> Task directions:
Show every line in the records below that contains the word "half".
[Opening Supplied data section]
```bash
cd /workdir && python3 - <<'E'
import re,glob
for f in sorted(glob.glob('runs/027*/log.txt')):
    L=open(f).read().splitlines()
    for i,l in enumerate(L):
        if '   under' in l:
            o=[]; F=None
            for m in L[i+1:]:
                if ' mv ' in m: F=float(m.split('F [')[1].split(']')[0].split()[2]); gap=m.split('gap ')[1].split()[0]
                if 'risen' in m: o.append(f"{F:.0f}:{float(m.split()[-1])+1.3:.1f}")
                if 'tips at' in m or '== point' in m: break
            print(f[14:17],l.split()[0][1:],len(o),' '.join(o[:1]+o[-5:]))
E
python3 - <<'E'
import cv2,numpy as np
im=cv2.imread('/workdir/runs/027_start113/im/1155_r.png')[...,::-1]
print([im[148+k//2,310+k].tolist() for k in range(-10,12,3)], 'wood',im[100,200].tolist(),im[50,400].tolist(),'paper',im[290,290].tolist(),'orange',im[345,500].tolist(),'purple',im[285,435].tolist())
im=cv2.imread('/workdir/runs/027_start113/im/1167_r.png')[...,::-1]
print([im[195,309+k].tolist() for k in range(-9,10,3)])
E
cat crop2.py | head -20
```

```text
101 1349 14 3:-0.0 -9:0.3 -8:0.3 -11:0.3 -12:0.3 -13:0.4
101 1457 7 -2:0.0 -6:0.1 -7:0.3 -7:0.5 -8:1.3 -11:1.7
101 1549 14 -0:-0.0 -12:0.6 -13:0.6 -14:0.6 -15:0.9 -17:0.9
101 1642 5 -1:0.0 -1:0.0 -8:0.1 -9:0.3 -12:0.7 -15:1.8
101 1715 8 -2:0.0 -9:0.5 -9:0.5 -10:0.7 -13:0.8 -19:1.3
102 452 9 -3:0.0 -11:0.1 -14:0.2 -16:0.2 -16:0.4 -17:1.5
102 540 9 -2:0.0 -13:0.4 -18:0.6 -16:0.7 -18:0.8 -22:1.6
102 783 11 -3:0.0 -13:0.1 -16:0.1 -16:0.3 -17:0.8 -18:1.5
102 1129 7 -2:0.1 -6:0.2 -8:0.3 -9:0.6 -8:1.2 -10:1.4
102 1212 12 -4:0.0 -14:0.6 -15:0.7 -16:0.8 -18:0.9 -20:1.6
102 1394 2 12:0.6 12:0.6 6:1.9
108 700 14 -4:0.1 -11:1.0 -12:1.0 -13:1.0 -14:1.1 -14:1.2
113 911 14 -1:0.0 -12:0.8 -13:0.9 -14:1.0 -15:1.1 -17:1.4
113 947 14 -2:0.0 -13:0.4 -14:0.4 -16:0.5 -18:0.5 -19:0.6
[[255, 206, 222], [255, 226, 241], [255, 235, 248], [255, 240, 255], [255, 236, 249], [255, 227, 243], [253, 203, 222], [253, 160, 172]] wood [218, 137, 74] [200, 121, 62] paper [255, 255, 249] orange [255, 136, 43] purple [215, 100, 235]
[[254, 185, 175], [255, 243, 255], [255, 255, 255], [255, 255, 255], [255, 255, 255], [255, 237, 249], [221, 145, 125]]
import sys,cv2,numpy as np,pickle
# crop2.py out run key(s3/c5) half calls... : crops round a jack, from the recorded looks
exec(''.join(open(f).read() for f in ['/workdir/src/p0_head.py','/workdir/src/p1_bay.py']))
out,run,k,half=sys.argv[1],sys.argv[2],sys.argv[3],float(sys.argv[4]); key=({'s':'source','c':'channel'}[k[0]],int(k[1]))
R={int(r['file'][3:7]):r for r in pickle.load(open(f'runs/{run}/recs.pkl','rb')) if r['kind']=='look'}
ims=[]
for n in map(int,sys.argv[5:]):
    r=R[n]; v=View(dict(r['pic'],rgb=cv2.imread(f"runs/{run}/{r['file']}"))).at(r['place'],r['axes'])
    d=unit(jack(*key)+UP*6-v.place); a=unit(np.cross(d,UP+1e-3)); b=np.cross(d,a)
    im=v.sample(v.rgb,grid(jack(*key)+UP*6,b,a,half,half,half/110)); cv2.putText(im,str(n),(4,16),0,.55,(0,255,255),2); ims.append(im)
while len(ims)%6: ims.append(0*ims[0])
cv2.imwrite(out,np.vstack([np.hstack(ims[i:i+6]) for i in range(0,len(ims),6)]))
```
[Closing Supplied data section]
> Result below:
# crop2.py out run key(s3/c5) half calls... : crops round a jack, from the recorded looks
out,run,k,half=sys.argv[1],sys.argv[2],sys.argv[3],float(sys.argv[4]); key=({'s':'source','c':'channel'}[k[0]],int(k[1]))
    im=v.sample(v.rgb,grid(jack(*key)+UP*6,b,a,half,half,half/110)); cv2.putText(im,str(n),(4,16),0,.55,(0,255,255),2); ims.append(im)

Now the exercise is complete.